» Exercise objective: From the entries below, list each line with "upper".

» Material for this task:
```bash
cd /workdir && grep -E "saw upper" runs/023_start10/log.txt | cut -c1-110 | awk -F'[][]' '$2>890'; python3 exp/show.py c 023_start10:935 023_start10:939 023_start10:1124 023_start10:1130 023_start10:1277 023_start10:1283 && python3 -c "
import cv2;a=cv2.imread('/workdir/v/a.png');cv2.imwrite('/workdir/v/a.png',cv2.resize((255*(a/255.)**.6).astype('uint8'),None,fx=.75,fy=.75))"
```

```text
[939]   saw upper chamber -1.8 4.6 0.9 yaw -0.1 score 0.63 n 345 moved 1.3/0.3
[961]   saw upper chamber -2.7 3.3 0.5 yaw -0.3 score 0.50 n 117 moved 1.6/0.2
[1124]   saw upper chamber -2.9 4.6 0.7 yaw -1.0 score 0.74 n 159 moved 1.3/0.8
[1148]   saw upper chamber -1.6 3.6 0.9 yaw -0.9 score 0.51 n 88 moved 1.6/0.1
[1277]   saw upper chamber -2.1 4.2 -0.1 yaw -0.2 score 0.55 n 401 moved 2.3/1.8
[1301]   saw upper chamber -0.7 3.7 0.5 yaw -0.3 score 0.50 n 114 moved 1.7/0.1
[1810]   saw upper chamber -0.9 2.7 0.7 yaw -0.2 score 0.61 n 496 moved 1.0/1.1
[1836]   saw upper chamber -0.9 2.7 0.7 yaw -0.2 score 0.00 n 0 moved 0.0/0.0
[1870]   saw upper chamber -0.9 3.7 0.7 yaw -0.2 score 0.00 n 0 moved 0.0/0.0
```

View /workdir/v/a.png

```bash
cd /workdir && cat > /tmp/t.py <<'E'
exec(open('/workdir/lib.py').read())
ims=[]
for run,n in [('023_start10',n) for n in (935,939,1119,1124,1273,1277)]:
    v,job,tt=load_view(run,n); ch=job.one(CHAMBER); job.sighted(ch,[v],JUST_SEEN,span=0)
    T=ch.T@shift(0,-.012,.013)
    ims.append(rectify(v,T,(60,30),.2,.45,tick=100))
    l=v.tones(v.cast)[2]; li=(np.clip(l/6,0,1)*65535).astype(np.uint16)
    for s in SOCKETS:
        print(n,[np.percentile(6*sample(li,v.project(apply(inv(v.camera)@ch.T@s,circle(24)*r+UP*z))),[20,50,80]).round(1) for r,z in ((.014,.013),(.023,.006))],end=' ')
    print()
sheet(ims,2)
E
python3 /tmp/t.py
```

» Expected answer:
cd /workdir && grep -E "saw upper" runs/023_start10/log.txt | cut -c1-110 | awk -F'[][]' '$2>890'; python3 exp/show.py c 023_start10:935 023_start10:939 023_start10:1124 023_start10:1130 023_start10:1277 023_start10:1283 && python3 -c "
[939]   saw upper chamber -1.8 4.6 0.9 yaw -0.1 score 0.63 n 345 moved 1.3/0.3
[961]   saw upper chamber -2.7 3.3 0.5 yaw -0.3 score 0.50 n 117 moved 1.6/0.2
[1124]   saw upper chamber -2.9 4.6 0.7 yaw -1.0 score 0.74 n 159 moved 1.3/0.8
[1148]   saw upper chamber -1.6 3.6 0.9 yaw -0.9 score 0.51 n 88 moved 1.6/0.1
[1277]   saw upper chamber -2.1 4.2 -0.1 yaw -0.2 score 0.55 n 401 moved 2.3/1.8
[1301]   saw upper chamber -0.7 3.7 0.5 yaw -0.3 score 0.50 n 114 moved 1.7/0.1
[1810]   saw upper chamber -0.9 2.7 0.7 yaw -0.2 score 0.61 n 496 moved 1.0/1.1
[1836]   saw upper chamber -0.9 2.7 0.7 yaw -0.2 score 0.00 n 0 moved 0.0/0.0
[1870]   saw upper chamber -0.9 3.7 0.7 yaw -0.2 score 0.00 n 0 moved 0.0/0.0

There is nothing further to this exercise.